Lo scoppiettio del fuoco che brucia nel caminetto è l'unico suono allegro che mi circonda. O, per meglio dire, l'unico suono allegro da cui mi lascio circondare.

La cornice ornamentale in ferro battuto è intrappolata nella presa delle mie dita; la fotografia coperta dal sottile vetro di plastica incastonata nel mio sguardo.

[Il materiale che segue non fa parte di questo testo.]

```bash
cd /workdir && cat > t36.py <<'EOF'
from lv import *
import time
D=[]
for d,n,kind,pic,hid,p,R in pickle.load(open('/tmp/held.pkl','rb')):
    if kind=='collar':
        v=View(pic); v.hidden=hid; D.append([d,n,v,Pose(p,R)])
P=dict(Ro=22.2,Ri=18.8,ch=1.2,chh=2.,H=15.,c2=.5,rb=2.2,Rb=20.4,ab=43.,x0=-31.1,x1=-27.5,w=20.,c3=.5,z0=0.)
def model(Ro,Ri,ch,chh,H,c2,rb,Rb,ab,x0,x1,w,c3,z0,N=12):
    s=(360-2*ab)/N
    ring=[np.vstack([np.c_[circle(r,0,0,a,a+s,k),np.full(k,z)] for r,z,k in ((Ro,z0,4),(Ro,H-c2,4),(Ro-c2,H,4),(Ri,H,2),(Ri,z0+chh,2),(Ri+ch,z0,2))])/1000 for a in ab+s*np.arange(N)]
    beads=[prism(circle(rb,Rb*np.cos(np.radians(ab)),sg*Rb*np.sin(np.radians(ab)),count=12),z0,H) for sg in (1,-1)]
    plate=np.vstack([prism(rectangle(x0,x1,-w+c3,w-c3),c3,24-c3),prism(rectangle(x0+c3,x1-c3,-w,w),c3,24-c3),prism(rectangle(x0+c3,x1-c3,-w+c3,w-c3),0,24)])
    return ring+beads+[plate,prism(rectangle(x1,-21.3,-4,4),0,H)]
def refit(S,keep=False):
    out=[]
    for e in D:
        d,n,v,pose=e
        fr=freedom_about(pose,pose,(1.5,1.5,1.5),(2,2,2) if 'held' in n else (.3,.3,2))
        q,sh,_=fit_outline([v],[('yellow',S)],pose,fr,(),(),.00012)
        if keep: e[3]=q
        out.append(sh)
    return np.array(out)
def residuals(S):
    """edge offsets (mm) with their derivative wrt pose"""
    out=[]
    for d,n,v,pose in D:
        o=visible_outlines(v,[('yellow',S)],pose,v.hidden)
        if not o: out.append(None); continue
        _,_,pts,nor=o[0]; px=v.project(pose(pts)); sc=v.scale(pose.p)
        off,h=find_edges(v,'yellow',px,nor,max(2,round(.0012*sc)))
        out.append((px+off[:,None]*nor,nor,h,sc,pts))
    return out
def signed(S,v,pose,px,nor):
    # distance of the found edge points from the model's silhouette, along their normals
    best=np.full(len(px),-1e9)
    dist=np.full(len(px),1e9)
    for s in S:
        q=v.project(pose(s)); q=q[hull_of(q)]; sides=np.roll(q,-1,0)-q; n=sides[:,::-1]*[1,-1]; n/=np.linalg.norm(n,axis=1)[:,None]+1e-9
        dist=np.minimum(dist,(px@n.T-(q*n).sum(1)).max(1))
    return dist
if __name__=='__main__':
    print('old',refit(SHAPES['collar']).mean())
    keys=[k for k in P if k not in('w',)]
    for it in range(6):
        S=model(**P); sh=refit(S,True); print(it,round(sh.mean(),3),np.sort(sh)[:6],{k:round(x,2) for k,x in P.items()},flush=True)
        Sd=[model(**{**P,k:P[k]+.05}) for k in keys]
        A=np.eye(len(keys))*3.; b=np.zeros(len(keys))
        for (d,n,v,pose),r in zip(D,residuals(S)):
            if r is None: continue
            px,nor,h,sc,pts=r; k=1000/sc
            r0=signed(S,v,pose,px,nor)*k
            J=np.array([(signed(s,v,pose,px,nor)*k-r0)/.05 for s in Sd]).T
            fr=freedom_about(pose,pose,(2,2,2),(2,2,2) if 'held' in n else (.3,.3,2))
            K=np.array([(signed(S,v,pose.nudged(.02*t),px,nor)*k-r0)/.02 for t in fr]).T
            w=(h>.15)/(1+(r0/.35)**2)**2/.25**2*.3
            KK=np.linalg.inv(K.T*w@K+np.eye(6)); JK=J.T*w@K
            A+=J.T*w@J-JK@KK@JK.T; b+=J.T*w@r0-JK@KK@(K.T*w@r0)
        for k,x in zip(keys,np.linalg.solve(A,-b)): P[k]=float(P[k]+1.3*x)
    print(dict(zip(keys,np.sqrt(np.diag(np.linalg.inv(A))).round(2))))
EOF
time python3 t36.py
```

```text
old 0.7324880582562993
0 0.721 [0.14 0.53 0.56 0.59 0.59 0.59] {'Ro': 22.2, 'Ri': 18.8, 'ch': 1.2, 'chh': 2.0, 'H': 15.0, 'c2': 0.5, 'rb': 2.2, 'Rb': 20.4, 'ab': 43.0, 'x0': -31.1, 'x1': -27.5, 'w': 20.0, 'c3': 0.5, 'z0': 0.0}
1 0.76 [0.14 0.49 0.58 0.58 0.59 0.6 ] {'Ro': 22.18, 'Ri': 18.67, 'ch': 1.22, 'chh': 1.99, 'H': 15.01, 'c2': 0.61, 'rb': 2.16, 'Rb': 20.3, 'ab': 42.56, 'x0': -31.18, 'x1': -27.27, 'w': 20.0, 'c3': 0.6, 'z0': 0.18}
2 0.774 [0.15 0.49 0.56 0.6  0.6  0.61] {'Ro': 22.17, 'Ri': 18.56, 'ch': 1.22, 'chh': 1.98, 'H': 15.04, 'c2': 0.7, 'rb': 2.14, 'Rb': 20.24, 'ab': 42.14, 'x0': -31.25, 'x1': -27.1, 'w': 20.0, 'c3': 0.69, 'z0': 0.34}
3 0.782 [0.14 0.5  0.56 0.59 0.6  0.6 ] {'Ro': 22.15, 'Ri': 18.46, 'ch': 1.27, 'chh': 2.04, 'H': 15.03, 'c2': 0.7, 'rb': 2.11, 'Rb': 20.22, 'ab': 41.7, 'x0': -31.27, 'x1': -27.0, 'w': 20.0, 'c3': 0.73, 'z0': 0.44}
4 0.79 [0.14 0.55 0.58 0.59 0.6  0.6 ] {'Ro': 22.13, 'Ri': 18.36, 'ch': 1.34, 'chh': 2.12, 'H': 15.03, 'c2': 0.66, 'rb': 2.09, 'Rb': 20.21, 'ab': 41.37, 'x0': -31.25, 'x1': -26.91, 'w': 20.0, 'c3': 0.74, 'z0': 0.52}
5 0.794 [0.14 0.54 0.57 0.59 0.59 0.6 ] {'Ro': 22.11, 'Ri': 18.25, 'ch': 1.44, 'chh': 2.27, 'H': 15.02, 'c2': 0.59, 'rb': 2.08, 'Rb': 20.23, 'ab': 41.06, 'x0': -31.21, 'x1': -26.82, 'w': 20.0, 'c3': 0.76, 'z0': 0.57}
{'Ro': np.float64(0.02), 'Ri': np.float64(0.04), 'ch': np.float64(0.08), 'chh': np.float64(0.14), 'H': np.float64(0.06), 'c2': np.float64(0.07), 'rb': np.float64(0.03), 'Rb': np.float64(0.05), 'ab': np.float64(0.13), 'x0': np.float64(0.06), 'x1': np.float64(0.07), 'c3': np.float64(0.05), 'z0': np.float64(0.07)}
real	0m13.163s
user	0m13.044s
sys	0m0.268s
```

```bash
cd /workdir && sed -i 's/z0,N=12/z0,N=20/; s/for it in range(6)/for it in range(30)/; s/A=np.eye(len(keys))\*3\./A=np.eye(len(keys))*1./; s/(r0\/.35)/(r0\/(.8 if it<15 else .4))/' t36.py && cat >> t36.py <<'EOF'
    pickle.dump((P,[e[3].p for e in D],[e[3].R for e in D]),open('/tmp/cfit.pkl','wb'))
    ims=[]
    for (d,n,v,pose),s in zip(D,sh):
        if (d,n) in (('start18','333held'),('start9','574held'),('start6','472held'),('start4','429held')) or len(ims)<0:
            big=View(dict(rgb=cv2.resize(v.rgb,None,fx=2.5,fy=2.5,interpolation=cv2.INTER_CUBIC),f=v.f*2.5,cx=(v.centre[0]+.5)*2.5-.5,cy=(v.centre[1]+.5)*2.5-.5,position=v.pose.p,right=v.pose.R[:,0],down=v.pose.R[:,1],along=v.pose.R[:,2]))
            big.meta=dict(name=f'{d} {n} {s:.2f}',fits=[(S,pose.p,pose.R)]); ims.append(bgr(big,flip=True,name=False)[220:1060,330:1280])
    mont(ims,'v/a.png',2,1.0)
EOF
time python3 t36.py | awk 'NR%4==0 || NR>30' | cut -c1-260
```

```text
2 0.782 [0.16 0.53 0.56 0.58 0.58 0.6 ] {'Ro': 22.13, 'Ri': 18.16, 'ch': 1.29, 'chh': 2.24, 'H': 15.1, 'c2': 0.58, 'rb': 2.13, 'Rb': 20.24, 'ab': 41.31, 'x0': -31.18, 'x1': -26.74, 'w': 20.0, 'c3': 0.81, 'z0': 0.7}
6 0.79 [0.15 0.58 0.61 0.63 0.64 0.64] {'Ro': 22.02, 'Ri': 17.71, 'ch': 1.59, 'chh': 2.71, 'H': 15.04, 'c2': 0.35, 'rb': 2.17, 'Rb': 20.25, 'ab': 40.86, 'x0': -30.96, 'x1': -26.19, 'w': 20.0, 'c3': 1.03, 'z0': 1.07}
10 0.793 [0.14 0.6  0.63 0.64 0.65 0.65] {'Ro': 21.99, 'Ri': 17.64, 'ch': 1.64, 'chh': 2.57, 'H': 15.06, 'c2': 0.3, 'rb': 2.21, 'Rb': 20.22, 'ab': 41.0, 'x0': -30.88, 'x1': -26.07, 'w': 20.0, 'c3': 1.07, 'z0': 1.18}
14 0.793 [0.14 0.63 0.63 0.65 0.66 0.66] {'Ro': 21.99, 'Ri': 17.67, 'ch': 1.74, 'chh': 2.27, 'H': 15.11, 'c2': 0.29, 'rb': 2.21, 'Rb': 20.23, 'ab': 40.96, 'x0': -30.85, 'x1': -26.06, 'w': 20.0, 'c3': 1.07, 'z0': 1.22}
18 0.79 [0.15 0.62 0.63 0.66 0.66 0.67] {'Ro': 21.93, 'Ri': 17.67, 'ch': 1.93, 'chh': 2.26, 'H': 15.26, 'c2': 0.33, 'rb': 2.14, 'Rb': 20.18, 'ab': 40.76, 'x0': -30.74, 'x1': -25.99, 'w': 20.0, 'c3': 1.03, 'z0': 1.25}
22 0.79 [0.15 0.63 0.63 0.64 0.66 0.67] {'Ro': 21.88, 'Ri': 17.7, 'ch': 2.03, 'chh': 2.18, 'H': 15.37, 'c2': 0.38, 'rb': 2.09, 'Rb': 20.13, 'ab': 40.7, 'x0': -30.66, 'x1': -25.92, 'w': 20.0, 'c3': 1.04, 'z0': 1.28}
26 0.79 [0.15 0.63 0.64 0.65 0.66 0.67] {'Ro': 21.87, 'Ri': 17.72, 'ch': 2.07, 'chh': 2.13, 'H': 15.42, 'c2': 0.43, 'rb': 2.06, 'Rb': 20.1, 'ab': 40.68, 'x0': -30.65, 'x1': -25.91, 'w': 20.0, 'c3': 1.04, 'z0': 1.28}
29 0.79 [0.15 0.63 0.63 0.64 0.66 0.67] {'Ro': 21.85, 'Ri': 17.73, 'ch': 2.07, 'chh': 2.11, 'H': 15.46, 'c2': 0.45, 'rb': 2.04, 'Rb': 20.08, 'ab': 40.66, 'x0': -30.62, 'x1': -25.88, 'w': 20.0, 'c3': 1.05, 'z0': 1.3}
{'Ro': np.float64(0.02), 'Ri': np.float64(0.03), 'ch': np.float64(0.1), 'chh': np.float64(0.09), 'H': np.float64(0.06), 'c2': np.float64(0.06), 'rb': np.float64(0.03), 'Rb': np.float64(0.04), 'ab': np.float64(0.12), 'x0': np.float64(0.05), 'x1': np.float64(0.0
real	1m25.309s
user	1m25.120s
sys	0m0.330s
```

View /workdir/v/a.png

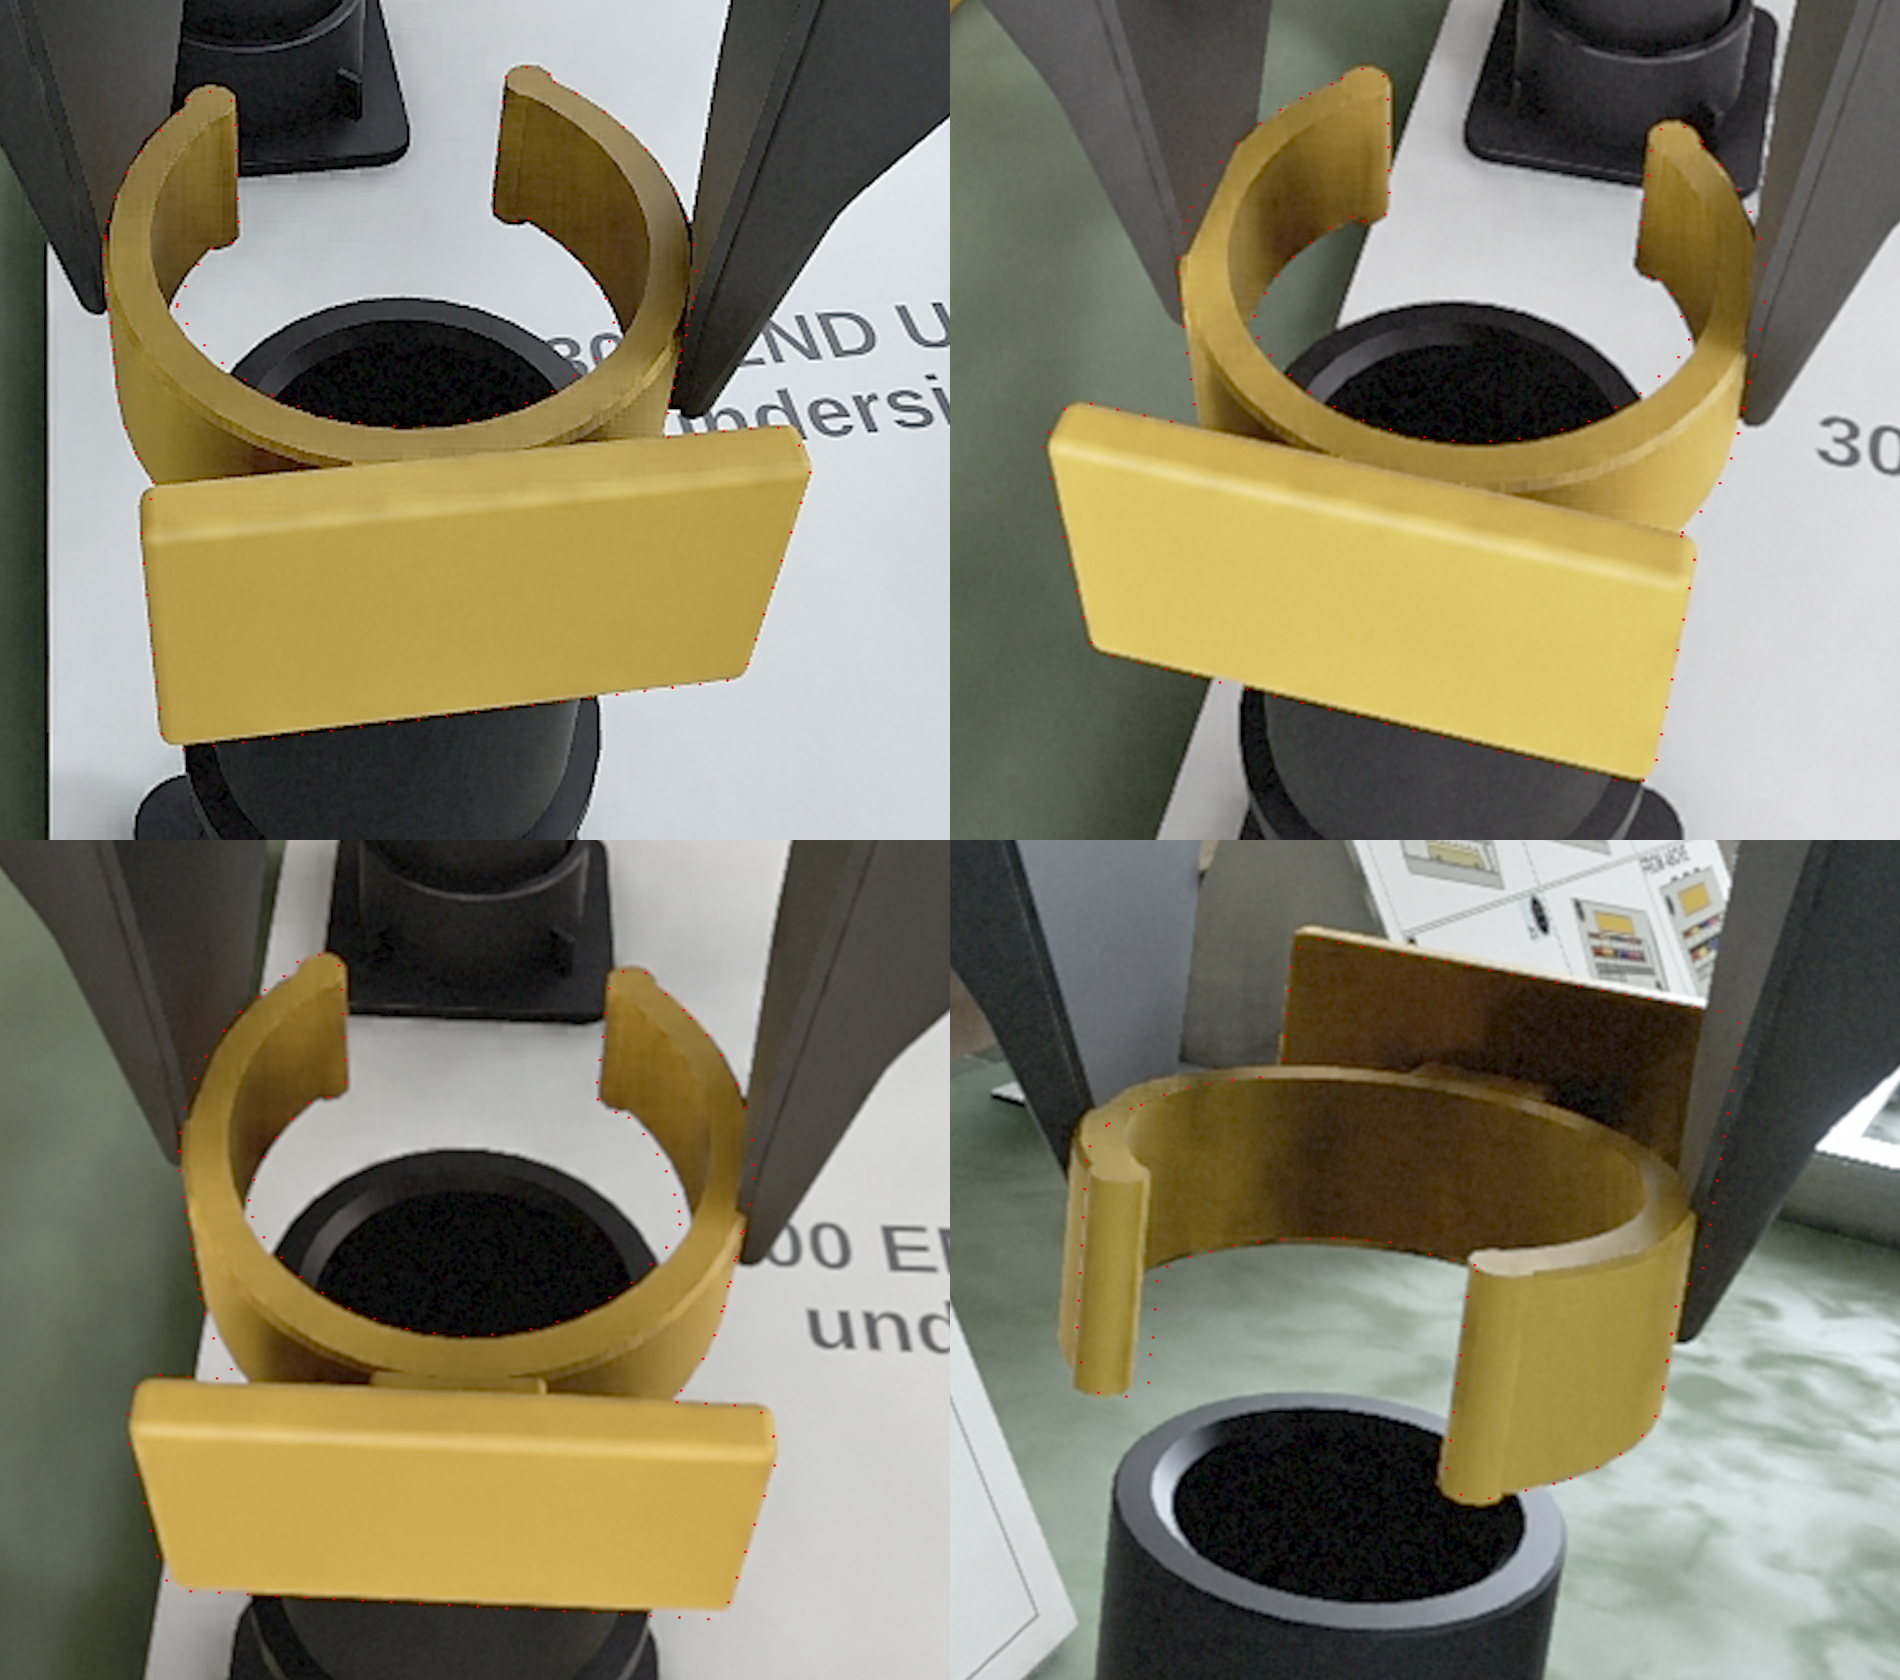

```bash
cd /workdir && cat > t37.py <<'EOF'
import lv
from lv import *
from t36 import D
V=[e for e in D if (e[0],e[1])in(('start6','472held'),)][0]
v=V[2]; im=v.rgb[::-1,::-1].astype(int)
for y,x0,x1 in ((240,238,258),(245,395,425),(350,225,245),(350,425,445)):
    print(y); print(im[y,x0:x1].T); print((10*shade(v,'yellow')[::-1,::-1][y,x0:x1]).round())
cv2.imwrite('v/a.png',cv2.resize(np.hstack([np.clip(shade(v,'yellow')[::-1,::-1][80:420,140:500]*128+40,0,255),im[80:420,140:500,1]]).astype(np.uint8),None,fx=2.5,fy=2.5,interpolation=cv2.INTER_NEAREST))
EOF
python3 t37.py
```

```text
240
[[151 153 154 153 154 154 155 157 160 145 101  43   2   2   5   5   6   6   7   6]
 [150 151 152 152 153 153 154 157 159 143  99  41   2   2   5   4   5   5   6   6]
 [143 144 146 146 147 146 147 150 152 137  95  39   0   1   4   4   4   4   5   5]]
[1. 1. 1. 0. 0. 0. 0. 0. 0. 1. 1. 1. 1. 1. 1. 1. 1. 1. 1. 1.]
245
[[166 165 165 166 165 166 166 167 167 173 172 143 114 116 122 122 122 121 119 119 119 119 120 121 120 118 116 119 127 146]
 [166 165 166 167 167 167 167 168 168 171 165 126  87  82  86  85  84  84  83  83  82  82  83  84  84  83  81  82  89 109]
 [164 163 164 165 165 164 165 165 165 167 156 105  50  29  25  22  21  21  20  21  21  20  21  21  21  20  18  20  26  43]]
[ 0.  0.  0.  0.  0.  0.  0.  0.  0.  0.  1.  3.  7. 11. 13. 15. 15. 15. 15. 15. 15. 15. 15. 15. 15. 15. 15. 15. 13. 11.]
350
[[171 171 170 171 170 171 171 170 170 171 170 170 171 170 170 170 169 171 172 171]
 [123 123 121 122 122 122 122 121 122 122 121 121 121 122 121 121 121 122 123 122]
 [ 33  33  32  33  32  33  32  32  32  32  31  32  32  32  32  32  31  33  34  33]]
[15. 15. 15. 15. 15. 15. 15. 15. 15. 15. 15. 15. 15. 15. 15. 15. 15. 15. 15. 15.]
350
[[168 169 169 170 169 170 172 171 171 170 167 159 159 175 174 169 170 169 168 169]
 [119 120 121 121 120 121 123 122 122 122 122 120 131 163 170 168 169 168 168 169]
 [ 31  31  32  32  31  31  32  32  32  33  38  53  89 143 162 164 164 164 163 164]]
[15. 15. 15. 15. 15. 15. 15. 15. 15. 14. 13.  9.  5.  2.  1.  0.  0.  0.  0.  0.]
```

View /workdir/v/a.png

Analizzo ogni lineamento, ogni caratteristica, ogni segno particolare, nell'inutile tentativo di sbloccare la mia memoria.

Devi ricordare.

I capelli bruni, la frangetta tagliata sopra gli occhi celesti e il sorriso raggiante.

Devi ricordare.

Guardo la giovane donna intrappolata nella cornice e la tristezza mi assale, insieme alla rabbia, al dolore e all'impotenza.

Niente. Non ricordo niente.

È diventata solo una fotografia.

Una lacrima furente scende sulla mia guancia e mi bagna il collo, per poi cadere sul suo viso, coperto dalla plastica trasparente.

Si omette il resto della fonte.